Né à Courtenay (Loiret) le 6 mai 1851 ; mort en 1925 ; chansonnier.
À dix-sept ans, Bruand interrompit ses études au lycée de Sens pour gagner sa vie comme saute-ruisseau chez un avoué, puis comme apprenti chez un bijoutier. Il travailla dans la bijouterie jusqu’à 1875, date à laquelle il devint expéditionnaire à la Compagnie des chemins de fer du Nord.
Il commença à chanter dans les goguettes, puis dans les cafés-concerts. Jules Jouy, avec qui il avait écrit une « scie » à la mode, Mad’moiselle, écoutez-moi donc, l’amena au « Chat Noir ». Là il adopta le costume popularisé par de nombreux dessins, dont celui de Toulouse-Lautrec.

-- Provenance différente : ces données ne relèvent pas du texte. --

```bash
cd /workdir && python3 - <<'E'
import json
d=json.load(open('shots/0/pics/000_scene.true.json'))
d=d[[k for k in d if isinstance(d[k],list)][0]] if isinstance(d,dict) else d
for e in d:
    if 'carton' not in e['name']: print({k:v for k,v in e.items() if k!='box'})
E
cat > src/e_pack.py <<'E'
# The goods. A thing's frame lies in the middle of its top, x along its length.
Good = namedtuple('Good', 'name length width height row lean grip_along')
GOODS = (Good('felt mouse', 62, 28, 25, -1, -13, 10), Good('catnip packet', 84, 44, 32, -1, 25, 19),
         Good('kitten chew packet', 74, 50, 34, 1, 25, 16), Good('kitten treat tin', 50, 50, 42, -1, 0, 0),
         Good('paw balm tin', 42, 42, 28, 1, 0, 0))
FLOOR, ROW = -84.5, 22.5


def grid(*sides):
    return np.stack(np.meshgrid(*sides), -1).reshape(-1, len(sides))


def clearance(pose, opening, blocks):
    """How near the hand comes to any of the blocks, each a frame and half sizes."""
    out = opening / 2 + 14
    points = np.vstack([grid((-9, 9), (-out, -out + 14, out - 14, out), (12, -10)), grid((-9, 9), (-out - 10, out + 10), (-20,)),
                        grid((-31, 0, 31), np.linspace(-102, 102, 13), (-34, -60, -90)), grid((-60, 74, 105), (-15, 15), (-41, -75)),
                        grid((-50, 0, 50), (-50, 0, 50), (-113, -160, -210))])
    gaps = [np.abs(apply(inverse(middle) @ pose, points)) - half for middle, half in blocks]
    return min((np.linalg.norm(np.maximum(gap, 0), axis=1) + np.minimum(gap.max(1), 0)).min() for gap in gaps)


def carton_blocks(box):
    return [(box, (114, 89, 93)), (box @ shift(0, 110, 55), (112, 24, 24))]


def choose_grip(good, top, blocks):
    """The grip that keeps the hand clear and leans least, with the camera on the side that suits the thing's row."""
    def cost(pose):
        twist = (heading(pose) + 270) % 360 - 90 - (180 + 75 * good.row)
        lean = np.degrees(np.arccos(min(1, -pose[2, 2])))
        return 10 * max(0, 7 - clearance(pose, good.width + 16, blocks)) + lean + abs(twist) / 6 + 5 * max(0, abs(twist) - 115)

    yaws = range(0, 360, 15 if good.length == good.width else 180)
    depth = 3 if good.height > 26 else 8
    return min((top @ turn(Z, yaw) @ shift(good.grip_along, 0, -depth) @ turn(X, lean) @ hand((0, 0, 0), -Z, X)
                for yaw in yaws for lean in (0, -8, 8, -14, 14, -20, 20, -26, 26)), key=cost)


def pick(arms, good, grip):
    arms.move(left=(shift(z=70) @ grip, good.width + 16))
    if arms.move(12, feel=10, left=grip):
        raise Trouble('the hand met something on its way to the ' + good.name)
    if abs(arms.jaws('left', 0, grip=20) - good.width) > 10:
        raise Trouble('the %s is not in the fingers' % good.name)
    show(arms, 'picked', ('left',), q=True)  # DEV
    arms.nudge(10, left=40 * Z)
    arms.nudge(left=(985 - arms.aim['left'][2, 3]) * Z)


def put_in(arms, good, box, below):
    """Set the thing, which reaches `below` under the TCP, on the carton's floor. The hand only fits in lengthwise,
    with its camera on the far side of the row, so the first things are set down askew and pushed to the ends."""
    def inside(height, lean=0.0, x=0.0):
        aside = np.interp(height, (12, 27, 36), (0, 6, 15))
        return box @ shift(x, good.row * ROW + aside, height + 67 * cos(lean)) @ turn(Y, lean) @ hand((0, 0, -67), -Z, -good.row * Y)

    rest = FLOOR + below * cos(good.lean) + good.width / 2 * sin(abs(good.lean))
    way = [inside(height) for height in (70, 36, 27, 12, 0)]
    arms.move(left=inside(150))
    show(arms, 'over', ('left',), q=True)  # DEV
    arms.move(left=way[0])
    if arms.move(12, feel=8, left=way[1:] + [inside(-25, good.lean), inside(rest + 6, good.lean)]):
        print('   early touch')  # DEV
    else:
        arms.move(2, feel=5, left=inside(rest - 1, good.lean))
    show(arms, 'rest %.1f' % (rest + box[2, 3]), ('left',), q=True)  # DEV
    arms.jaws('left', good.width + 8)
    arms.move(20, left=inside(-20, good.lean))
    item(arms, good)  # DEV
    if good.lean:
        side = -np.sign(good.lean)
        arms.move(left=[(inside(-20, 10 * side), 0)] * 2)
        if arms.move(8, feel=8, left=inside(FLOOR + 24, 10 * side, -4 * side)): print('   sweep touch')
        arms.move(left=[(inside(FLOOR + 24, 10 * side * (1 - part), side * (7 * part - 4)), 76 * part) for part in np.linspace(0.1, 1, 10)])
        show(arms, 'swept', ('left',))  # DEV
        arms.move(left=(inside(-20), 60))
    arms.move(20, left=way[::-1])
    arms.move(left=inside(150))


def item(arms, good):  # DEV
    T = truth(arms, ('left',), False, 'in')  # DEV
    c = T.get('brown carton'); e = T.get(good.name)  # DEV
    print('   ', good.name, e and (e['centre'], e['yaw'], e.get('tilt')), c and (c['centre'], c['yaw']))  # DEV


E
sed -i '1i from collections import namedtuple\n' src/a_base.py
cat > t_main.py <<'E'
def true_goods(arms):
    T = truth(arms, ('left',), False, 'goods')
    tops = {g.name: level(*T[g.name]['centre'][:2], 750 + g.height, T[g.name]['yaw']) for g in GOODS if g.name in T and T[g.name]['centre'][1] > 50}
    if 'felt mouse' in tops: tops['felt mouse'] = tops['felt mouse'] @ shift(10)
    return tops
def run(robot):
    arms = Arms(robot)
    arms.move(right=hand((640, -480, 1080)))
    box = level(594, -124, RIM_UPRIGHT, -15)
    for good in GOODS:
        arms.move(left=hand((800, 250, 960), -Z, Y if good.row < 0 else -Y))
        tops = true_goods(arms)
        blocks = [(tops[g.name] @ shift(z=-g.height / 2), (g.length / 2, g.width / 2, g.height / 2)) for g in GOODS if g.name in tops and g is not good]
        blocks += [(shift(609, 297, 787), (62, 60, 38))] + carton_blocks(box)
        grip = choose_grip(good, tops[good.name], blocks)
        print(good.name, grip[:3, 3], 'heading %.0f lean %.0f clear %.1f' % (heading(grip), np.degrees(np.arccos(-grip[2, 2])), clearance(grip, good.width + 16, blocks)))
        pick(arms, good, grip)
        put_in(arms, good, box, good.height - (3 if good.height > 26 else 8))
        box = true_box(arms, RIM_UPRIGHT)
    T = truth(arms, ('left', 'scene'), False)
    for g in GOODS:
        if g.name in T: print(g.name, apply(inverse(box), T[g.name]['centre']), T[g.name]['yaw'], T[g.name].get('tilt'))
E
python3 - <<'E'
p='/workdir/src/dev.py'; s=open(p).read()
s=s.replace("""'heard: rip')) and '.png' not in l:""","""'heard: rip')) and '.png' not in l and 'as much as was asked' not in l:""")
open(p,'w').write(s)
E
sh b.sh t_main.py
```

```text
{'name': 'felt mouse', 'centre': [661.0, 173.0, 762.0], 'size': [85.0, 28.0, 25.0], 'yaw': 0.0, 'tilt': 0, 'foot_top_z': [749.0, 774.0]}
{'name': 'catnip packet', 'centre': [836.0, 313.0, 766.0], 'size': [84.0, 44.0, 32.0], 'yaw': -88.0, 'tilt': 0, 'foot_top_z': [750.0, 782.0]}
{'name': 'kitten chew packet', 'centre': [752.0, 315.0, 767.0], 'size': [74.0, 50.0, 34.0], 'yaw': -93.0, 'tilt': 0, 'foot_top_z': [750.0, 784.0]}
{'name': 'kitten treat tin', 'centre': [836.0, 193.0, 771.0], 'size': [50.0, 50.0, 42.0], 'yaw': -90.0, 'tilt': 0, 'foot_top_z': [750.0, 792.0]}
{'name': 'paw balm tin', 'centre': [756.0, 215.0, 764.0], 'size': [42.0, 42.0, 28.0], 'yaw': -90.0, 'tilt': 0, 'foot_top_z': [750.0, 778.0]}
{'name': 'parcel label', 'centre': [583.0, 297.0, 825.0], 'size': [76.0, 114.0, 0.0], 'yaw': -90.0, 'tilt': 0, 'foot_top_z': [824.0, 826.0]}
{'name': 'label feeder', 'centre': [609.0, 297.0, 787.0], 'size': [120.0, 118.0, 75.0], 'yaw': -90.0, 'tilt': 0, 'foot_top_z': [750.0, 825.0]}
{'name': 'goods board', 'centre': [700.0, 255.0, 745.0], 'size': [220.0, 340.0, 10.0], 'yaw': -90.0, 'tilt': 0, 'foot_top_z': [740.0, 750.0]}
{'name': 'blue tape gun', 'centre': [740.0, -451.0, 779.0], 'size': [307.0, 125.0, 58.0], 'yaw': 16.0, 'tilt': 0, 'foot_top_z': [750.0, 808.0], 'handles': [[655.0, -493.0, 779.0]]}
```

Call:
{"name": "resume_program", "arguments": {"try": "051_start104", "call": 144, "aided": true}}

Tout en continuant à écrire des refrains de café-concert, il créa ses plus célèbres chansons sur les faubourgs et barrières de Paris, le plus souvent dans un style argotique : Aux Batignolles, À la Villette, À Montparnasse, etc..., ainsi que des couplets patriotiques. En 1885, lorsque Salis quitta le local du « Chat Noir », Bruant le reprit pour y fonder « Le Mirliton » où, après des débuts difficiles, la bonne société prit l’habitude de venir s’encanailler et se faire invectiver vertement par le maître de maison, l’accueil le plus aimable consistant en ce refrain qui a fait fureur depuis :
Oh ! la ! la !
Cett’ gueul’, cett’ binette.
Oh ! la ! la !
Cett’ gueul’ qu’il a.
Les auditeurs étaient ravis. Bruant était lancé. Les salons le réclamaient. Ses cachets étaient énormes pour l’époque. En 1892, il revint au café-concert et abandonna « le Mirliton » en 1895.
Il se présenta aux élections législatives de 1898 sous l’étiquette nationaliste dans le quartier de Belleville-Saint-Fargeau où il ne recueillit que 525 suffrages. Devenu riche, retiré dans ses terres à Courtenay, il revint périodiquement au café-concert. Sa dernière apparition eut lieu à « l’Empire » en 1924.
Bruant a écrit plusieurs romans feuilletons en collaboration avec Morphy, puis Arthur Bernède, tels que Fleur de Montmartre, Les Bat’ d’Af, La Loupiote. Certains de ces romans feuilletons furent mis à la scène dans le style du mélodrame.
Le monde mis en scène par Bruant est le plus souvent celui des petites « gouapes » des faubourgs, d’un naturalisme au fond assez conventionnel, mais qui a profondément marqué un genre de la chanson française pendant plus de cinquante ans. En fait, il n’a peut-être pas créé le genre, mais il a su l’exploiter avec beaucoup de ressources et de variantes. Surtout, il a su « épater le bourgeois », pour employer une expression qui est d’ailleurs de son époque.
Bruant a écrit des œuvres de caractère anti-ouvrier comme Gréviste ou Pas d’patrons, mais deux de ses chansons ont connu un certain succès dans le mouvement socialiste : Le Cantonnier et la grande dame et La chanson des canuts.
Le Cantonnier et la grande dame semble en réalité avoir été emprunté à la tradition populaire (Lucien Decombe, Chansons populaires de l’Ille-et-Vilaine, 1884) comme d’ailleurs La vigne au vin qui est une chanson de vendange d’origine très ancienne. Mais il a su assez heureusement en modifier la musique et le rythme.
Le thème de la Chanson des canuts avait été popularisé dans toute l’Europe à partir de 1892 par une pièce de Gérard Hauptman, Les Tisserands, dans laquelle avait été mis en chanson un poème de Henri Heine écrit en 1844 à la demande de Marx. Mais le texte de Bruant a au moins le mérite d’être une véritable chanson, parce que dépouillé de toute littérature et certainement d’un effet plus direct pour toucher la sensibilité du public :
Pour gouverner il faut avoir
Manteau et ruban en sautoir.
Nous en tissons pour vous grands de la terre
Mais nous pauvres canuts
Sans draps on nous enterre.
Nous sommes les canuts.
Nous allons tout nus.
SOURCES : Pierre Brochon, La Chanson sociale, de Béranger à Brassens, Paris, 1961. — Guy Erismann, Histoire de la chanson, Paris, 1967. — France Vernillat et Jacques Charpentreau, Dictionnaire de la chanson française, Paris, 1968.